При полуоткрытом рте больного отводят шпателем или зеркалом щеку кнаружи. Иглу располагают под углом 45° к гребню альвеолярного отростка, скос ее должен быть обращен к кости. Вкол иглы производят на уровне коронки второго большого коренного зуба или между вторым и третьим большими коренными зубами в слизистую оболочку, отступя от переходной складки на 0,5 см кнаружи (рис. 5.15, а). Иглу продвигают вверх, назад и внутрь на глубину 2,5 см, отводя шприц кнаружи, чтобы игла все время располагалась как можно ближе к кости. Это в известной мере предотвращает повреждение артерий, вен крыловидного венозного сплетения и кровоизлияние в окружающие ткани (рис. 5.15, б). После введения 2 мл обезболивающего раствора анестезия наступает через 7—10 мин. При отсутствии больших коренных зубов ориентируются по скулоальвеолярному гребню, идущему от скулового отростка верхней челюсти к наружной поверхности альвеолярного отростка, который расположен на уровне первого большого коренного зуба. Вкол иглы делают позади скулоальвеолярного гребня, что соответствует середине коронки отсутствующего второго большого коренного зуба.

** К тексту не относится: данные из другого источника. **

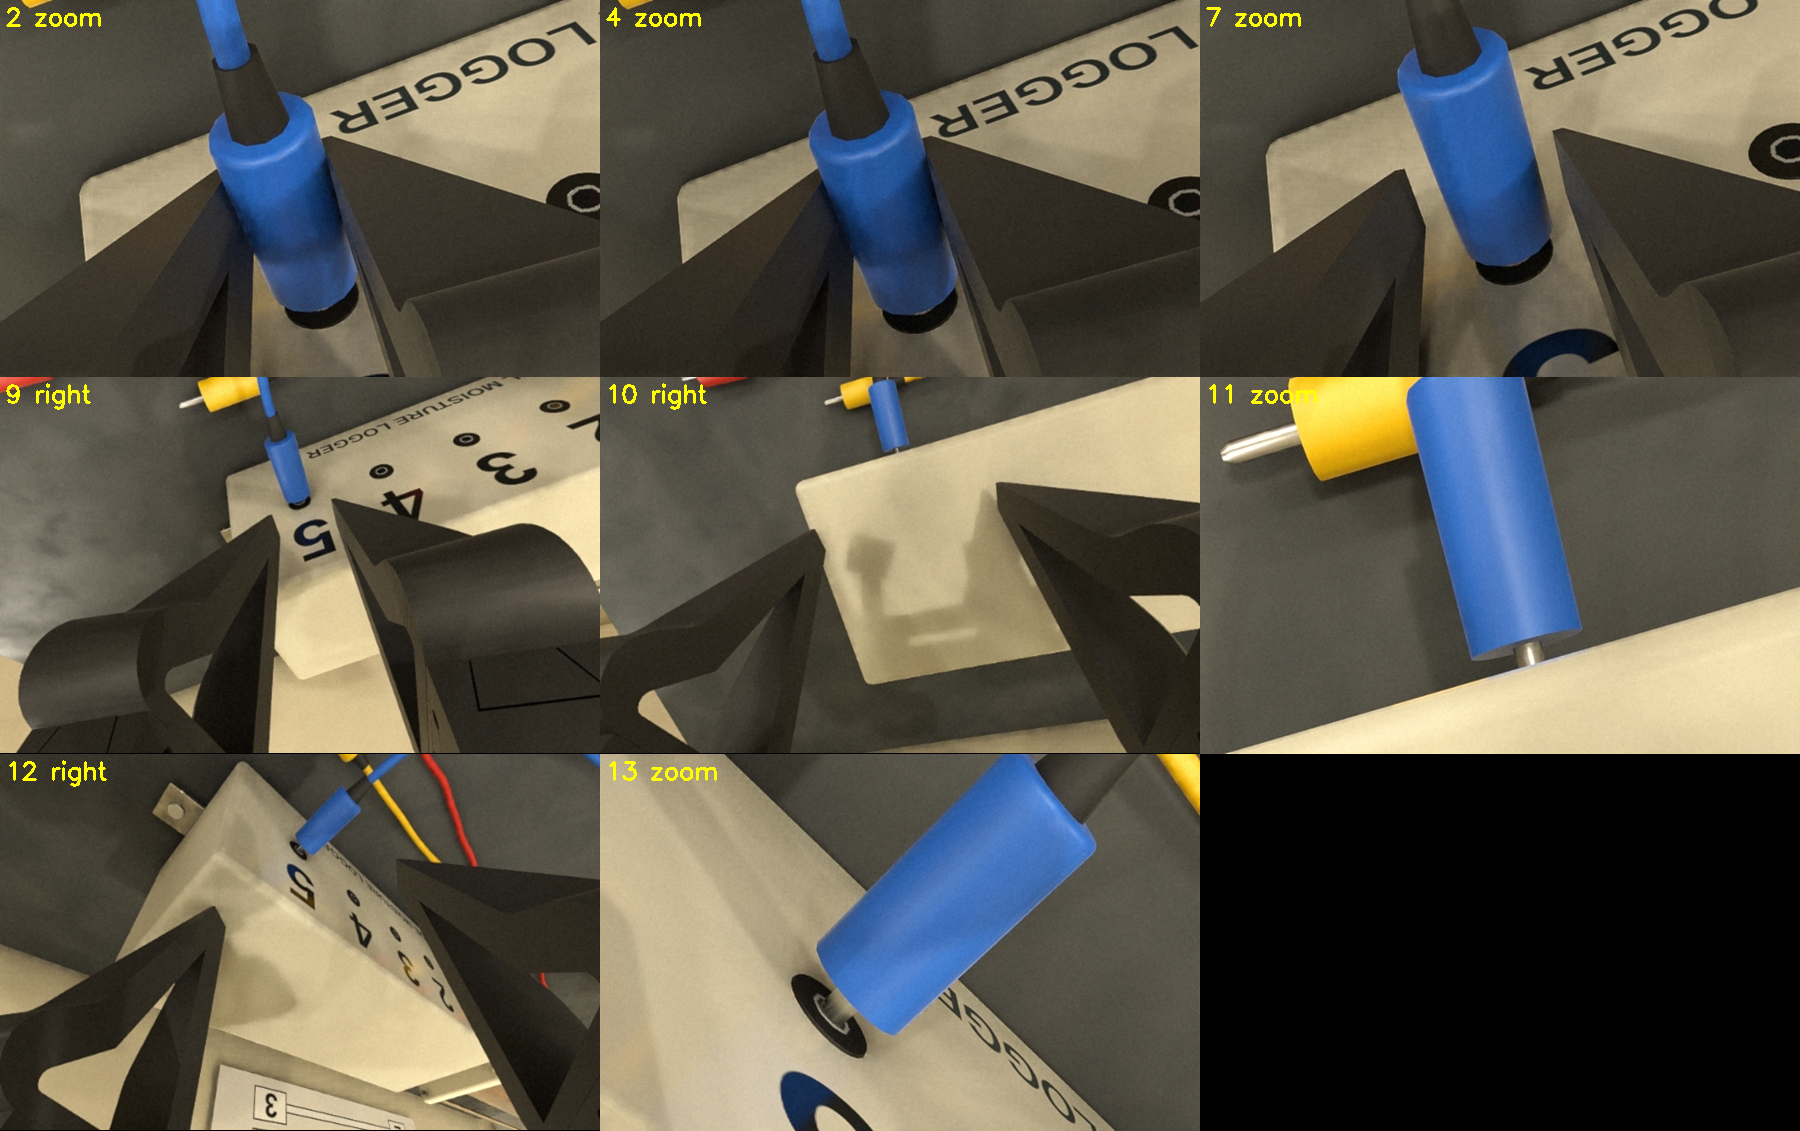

Зона обезболивания: первый, второй, третий большие коренные зубы; надкостница альвеолярного отростка и покрывающая ее слизистая оболочка в области этих зубов с вестибулярной стороны; слизистая оболочка и костная ткань задненаружной стенки верхнечелюстной пазухи. Задняя граница зоны обезболивания постоянна. Передняя граница может проходить по середине коронки первого большого коренного зуба или доходить до середины первого малого коренного зуба. Это объясняется различной выраженностью анастомозов со средней альвеолярной ветвью, а также непостоянством отхождения ее от подглазничного нерва. Верхняя средняя альвеолярная ветвь иногда отходит от ствола верхнечелюстного нерва вместе с задними верхними альвеолярными ветвями и, следовательно, может быть выключена при туберальной анестезии. В подобных случаях наступает обезболивание и верхних малых коренных зубов. Это наблюдается и при отсутствии верхней средней альвеолярной ветви, когда премоляры иннер-вируются верхними задними альвеолярными ветвями. При введении большого количества анестетика он может проникнуть через нижнюю глазничную щель в нижнеглазничный желобок и также блокировать среднюю верхнюю альвеолярную ветвь.

Осложнения. При туберальной анестезии возможны ранение кровеносных сосудов и кровоизлияние в окружающие ткани, в некоторых случаях — образование гематомы. При введении анестетика с адреналином в кровеносное русло возможны расстройства сердечно-сосудистой и дыхательной систем. Для профилактики осложнений необходимы соблюдение техники анестезии, постоянное впрыскивание анестетика при введении иглы в глубь тканей, что способствует отодвиганию кровеносных сосудов. В случае ранения сосудов и возникновения кровотечения следует прижать кровоточащую точку, а для профилактики образования гематомы — наложить давящую повязку на щечную область (верхнезадний отдел се) на несколько часов. Для предупреждения введения анестетика в кровеносное русло перед впрыскиванием раствора надо потянуть поршень на себя и убедиться в отсутствии крови в шприце; при поступлении ее необходимо изменить положение иглы и только после этого вводить анестетик.